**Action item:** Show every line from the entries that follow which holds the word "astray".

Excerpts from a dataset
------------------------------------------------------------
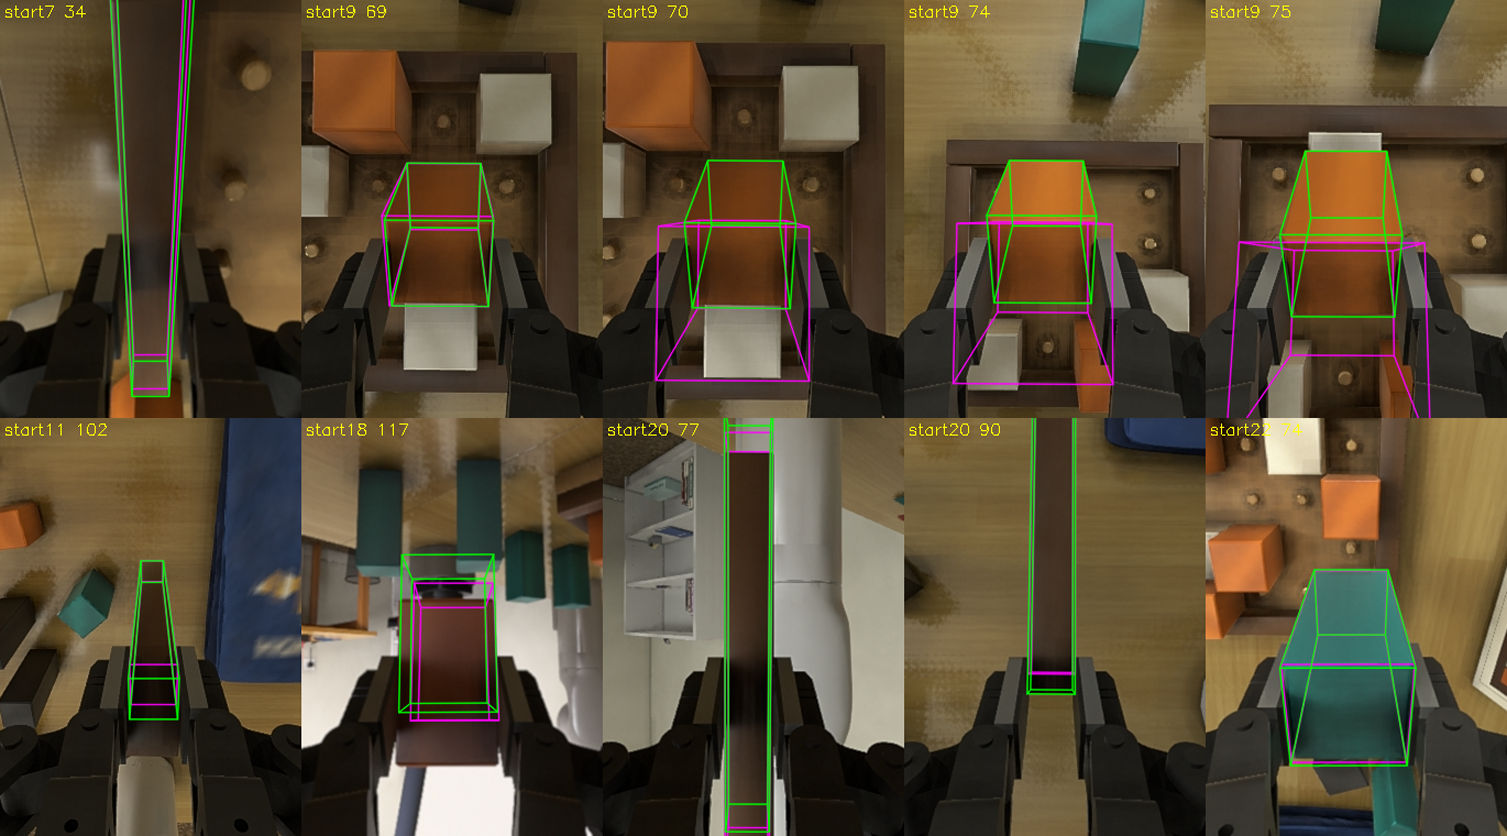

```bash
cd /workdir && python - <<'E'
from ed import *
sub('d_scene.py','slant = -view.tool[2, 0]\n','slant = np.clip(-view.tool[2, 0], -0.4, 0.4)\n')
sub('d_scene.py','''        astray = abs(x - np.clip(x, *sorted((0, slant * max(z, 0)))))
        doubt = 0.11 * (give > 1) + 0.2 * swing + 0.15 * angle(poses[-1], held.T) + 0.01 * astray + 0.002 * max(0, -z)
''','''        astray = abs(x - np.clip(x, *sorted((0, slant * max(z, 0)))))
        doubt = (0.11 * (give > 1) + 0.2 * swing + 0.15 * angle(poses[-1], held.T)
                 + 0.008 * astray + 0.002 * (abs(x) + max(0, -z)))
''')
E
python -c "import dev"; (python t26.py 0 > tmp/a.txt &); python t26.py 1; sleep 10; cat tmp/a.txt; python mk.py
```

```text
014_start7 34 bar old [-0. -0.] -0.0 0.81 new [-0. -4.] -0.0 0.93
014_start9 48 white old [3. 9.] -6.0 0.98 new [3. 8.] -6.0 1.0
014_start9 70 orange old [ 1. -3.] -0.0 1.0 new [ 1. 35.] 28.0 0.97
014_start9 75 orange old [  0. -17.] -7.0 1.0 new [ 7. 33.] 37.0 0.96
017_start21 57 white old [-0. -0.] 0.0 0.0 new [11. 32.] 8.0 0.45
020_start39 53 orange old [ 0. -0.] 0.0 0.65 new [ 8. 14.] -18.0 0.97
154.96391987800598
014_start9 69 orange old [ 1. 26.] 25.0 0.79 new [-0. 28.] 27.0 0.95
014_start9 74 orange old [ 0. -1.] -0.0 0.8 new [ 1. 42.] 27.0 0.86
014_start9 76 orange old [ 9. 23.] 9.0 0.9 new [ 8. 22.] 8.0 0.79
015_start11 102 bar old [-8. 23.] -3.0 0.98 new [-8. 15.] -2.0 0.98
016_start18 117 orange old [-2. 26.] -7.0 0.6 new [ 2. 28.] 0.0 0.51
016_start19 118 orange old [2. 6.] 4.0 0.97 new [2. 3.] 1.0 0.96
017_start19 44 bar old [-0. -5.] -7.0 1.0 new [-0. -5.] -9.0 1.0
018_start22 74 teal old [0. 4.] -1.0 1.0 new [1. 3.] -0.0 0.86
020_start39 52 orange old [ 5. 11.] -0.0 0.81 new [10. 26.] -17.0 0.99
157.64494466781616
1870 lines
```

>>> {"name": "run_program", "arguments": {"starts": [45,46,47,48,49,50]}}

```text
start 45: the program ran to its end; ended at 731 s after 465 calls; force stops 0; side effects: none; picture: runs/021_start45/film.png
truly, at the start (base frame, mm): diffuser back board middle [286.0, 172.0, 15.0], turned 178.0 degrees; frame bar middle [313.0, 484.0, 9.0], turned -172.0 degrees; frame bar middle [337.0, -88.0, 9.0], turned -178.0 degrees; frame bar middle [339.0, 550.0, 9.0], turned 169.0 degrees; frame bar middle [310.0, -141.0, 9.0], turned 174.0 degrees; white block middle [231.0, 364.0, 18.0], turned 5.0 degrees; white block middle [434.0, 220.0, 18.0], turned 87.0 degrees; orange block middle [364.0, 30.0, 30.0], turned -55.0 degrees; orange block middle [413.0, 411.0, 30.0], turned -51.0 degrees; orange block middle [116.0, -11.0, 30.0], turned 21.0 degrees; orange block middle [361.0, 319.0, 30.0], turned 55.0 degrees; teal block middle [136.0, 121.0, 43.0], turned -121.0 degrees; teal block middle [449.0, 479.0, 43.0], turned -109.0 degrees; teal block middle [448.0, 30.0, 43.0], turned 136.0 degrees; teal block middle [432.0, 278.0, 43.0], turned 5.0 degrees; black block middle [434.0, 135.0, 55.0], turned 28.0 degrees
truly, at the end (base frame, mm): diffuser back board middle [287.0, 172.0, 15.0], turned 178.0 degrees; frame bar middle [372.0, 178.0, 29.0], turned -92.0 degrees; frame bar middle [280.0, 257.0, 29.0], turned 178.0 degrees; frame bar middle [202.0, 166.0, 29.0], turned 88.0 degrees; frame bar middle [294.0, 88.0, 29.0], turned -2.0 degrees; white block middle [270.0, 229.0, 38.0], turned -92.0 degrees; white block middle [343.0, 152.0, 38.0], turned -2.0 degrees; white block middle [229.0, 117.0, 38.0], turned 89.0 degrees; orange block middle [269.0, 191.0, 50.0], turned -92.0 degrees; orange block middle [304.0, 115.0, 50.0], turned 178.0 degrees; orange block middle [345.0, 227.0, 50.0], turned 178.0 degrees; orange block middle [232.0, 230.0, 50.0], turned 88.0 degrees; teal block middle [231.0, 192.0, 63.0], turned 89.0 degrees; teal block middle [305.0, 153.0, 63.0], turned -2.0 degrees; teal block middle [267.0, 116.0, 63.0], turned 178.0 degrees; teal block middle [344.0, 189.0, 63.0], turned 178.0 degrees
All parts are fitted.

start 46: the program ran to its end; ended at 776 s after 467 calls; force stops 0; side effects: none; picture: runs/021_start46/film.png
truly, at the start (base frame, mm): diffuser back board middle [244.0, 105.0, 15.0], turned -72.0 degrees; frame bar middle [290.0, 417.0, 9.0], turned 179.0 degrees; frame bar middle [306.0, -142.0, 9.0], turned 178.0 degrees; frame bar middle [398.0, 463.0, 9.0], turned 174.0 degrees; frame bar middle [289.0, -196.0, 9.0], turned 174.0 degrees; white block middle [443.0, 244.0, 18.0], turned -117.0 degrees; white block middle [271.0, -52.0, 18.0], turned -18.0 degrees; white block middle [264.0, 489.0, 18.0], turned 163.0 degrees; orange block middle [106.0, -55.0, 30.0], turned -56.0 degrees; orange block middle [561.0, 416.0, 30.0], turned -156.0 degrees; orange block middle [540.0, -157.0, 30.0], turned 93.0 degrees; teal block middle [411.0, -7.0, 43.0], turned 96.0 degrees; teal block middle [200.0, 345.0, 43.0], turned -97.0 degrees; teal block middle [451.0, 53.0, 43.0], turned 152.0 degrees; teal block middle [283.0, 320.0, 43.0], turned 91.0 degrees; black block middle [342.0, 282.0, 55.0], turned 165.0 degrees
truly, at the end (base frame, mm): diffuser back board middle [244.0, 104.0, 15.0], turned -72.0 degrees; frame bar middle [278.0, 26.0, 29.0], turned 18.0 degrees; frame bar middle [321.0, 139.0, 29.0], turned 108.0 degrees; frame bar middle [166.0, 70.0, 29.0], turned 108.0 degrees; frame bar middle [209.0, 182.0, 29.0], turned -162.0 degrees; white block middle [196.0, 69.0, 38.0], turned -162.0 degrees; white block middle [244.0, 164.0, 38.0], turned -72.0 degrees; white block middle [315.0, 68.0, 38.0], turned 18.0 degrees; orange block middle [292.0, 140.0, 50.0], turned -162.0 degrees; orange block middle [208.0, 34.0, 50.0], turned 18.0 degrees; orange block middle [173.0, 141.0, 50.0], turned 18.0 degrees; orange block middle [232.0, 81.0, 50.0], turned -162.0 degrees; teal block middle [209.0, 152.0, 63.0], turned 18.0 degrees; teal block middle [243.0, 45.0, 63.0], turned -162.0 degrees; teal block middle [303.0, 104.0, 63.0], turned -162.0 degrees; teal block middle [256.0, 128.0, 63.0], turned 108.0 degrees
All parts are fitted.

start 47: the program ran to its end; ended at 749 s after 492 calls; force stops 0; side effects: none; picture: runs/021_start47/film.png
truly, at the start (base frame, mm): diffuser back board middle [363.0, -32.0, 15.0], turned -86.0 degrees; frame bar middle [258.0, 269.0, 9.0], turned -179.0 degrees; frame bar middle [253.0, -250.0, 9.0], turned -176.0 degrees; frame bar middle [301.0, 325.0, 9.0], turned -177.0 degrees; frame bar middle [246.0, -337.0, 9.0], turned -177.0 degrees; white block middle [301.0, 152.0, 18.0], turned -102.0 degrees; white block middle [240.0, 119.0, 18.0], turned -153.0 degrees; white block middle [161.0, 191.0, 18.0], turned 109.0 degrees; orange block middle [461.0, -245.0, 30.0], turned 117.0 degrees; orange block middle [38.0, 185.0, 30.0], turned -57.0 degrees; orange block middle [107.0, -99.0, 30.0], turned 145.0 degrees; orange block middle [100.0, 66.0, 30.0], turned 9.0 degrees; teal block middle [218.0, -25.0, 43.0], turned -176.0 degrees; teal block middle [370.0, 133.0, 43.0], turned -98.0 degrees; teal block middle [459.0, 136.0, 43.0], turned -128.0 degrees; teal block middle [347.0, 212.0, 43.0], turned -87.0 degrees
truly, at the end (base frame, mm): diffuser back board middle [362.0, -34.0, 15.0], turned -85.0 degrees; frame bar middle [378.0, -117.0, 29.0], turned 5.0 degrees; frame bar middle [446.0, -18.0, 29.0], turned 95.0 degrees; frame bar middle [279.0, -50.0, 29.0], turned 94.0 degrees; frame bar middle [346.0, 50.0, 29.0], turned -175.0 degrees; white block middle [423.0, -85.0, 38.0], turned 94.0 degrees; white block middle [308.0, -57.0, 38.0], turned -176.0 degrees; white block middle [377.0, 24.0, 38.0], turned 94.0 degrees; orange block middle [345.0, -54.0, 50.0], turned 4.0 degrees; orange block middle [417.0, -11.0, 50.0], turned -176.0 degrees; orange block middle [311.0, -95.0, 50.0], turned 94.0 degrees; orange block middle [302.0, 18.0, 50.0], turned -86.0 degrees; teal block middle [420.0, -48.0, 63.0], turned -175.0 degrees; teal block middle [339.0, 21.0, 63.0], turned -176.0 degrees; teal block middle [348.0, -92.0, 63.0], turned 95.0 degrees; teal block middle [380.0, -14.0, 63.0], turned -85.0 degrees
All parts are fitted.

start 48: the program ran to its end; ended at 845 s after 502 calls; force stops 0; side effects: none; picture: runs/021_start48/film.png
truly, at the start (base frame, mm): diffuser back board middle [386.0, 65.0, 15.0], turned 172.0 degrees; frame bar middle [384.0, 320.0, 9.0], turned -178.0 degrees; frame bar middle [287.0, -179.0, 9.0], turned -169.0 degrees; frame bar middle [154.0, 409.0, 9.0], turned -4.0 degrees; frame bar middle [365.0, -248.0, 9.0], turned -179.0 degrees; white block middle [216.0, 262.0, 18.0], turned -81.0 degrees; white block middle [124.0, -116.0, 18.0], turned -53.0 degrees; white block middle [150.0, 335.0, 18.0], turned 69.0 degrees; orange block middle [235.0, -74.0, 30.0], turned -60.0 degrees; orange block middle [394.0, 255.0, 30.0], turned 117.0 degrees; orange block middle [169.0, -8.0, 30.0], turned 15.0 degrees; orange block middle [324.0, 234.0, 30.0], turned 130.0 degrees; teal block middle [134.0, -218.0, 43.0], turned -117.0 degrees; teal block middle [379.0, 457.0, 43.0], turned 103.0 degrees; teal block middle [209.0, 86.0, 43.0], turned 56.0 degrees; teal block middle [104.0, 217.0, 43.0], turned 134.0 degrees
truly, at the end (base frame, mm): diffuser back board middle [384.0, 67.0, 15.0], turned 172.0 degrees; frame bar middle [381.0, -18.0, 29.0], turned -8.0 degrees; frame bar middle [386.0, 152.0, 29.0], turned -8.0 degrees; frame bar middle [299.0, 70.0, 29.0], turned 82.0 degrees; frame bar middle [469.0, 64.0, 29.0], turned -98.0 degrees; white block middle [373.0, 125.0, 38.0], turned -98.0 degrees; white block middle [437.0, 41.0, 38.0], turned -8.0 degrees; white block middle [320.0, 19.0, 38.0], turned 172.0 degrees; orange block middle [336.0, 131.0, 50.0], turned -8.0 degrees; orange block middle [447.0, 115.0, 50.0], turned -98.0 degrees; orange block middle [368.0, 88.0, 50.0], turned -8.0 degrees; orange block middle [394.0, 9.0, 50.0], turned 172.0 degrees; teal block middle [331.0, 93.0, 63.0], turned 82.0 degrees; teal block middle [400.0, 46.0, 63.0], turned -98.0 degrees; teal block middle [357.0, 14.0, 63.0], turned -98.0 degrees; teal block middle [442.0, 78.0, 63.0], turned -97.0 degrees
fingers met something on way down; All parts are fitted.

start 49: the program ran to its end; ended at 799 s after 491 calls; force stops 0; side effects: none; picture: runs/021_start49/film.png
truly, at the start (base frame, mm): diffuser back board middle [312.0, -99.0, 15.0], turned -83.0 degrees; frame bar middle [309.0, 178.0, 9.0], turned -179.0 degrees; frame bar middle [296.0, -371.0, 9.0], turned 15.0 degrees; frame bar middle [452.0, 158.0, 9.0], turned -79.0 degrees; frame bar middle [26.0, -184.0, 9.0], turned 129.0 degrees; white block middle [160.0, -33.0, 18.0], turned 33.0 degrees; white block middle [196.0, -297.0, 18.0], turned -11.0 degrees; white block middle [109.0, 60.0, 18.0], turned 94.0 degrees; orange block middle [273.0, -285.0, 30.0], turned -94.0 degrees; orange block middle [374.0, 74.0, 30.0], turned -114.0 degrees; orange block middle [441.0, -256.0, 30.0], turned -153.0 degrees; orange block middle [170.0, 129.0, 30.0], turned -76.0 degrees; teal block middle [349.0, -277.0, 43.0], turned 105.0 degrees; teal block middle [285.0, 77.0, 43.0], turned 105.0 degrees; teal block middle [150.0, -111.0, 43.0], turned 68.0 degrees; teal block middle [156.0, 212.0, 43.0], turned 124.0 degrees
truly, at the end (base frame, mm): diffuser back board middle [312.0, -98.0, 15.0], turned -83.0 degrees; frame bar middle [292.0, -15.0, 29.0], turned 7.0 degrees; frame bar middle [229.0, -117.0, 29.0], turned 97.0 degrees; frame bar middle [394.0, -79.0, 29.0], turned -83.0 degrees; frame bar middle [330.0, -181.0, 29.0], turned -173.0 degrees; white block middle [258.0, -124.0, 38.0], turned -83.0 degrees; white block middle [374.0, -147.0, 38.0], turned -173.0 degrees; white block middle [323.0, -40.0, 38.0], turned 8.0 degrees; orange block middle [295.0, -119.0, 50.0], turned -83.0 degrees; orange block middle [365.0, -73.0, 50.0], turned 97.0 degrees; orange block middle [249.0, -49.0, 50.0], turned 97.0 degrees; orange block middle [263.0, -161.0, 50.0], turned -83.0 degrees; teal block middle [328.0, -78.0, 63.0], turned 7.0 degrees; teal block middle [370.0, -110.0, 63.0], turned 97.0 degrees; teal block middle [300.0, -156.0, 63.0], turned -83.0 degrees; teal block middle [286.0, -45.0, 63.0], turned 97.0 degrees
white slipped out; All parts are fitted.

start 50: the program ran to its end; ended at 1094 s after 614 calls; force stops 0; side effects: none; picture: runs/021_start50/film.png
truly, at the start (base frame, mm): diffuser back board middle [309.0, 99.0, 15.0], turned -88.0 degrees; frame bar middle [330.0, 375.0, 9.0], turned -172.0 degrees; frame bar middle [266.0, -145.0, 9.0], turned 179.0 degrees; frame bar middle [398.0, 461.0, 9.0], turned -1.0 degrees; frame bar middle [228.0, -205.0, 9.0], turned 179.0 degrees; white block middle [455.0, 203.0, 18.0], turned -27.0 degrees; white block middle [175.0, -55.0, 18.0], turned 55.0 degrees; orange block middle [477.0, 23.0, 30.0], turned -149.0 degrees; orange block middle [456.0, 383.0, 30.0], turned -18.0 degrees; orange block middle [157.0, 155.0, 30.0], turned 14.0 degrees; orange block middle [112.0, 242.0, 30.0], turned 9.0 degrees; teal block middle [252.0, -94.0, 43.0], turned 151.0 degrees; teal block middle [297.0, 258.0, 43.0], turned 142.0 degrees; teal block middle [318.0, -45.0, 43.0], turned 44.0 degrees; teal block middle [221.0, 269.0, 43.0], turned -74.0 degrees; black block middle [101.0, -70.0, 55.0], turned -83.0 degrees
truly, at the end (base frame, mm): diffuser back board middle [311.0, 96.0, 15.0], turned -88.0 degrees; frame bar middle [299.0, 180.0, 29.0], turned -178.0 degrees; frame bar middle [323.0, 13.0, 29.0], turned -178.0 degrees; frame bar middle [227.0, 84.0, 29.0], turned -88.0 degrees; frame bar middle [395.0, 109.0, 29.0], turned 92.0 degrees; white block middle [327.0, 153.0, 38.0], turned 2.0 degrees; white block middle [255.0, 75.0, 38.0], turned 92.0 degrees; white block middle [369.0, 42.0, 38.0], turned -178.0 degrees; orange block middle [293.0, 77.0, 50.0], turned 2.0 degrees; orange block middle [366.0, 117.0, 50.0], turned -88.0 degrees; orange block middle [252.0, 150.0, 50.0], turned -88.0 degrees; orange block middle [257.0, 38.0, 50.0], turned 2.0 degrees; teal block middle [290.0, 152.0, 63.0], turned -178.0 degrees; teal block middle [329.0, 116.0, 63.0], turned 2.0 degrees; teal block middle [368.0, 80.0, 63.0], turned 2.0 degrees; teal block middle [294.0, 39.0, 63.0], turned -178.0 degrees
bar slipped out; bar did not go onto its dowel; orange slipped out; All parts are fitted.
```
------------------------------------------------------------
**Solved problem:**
sub('d_scene.py','''        astray = abs(x - np.clip(x, *sorted((0, slant * max(z, 0)))))
        doubt = 0.11 * (give > 1) + 0.2 * swing + 0.15 * angle(poses[-1], held.T) + 0.01 * astray + 0.002 * max(0, -z)
''','''        astray = abs(x - np.clip(x, *sorted((0, slant * max(z, 0)))))
                 + 0.008 * astray + 0.002 * (abs(x) + max(0, -z)))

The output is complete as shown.